The commander scanned the image of flat land and scrub brush, expecting the unexpected. When it happened, though, he was still caught completely off guard.
The tank’s driver spotted it, too.
“Is that a kid?” he asked in disbelief.
The commander stared. The figure that had stepped out from behind a tree and was walking toward them at a leisurely pace looked like he had just gotten off a school bus. He was probably around twelve or thirteen, tall for his age and slender, with light brown hair. He was dressed in jeans and a T-shirt.
The commander was astounded. Was this some kind of trick? Were the generals throwing him a curveball to see how he’d react to a middle-school kid strolling out in front of a speeding tank?
“Stop!” the commander barked to the driver. “You’re going to run him down. Stop!”
The corporal was already braking. The M1 rolled to a halt, and the kid stood before it in the shadow of the long gun.
The commander scrambled up the ladder to the hatch. “Be ready to get us out of here on my word!” he tossed down to his crew.
He popped the top and emerged, staring at the slight figure dwarfed by tons of military armor.
The kid took something out from behind his back. A weapon? No, it was a small electric megaphone. He brought it to his lips and spoke four words:
“Look into my eyes …”
The commander did. And what amazing eyes they were — large and luminous, a pale green that changed to blue, then darkened through indigo to a deep violet.
“You are very calm now … very relaxed …”
The commander was amazed to find that he was calm. In fact, he couldn’t recall having ever felt quite so tranquil. He was still aware that he was in the middle of a major exercise, but that didn’t seem so important anymore.
The boy spoke through the megaphone again. “Now you will order your crew to unload all your ammunition. Toss it on the grass beside the tank.”
By the time the Humvee roared up, heavy tank shells were scattered like ten pins on the grass all around the M1.
An irate military officer jumped out of the Humvee.

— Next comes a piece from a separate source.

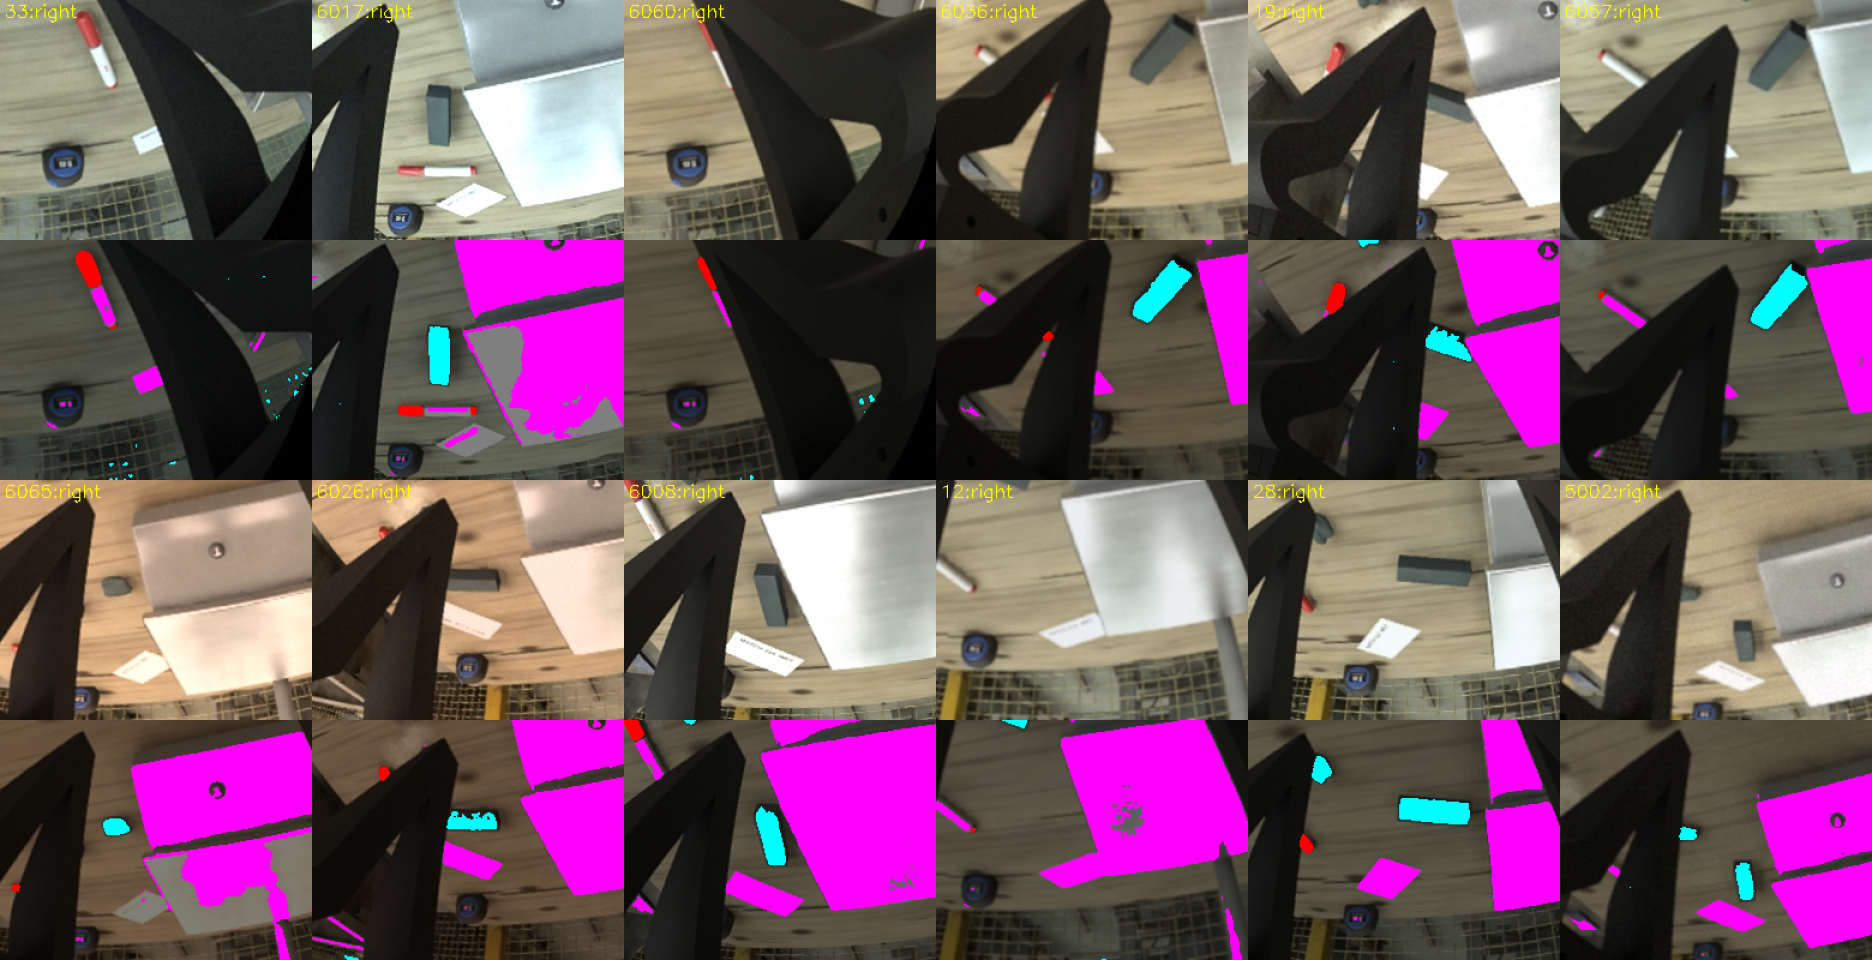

His name was Colonel Roderick Brassmeyer, and he was the director of the army’s Hypnotic Warfare Research Department, also known as HoWaRD.
Brassmeyer was crimson with rage. “What’s going on here?”
Twelve-year-old Jackson Opus faced down the colonel’s anger, but kept his eyes averted. “I disarmed the tank.”
“You weren’t supposed to disarm the tank!” Brassmeyer roared. “Your orders were to instruct the commander to fire on Building F!”
“I decided this was safer,” Jax explained.
“You don’t decide! I decide! You follow orders!”
“Yeah, but what if there’s somebody in there?” asked Jax.
“There’s nobody in there! It’s a target! You’ve ruined the whole maneuver!” He looked up at the tank commander, who had resumed his place atop the turret. “Lieutenant, restore this ordnance!”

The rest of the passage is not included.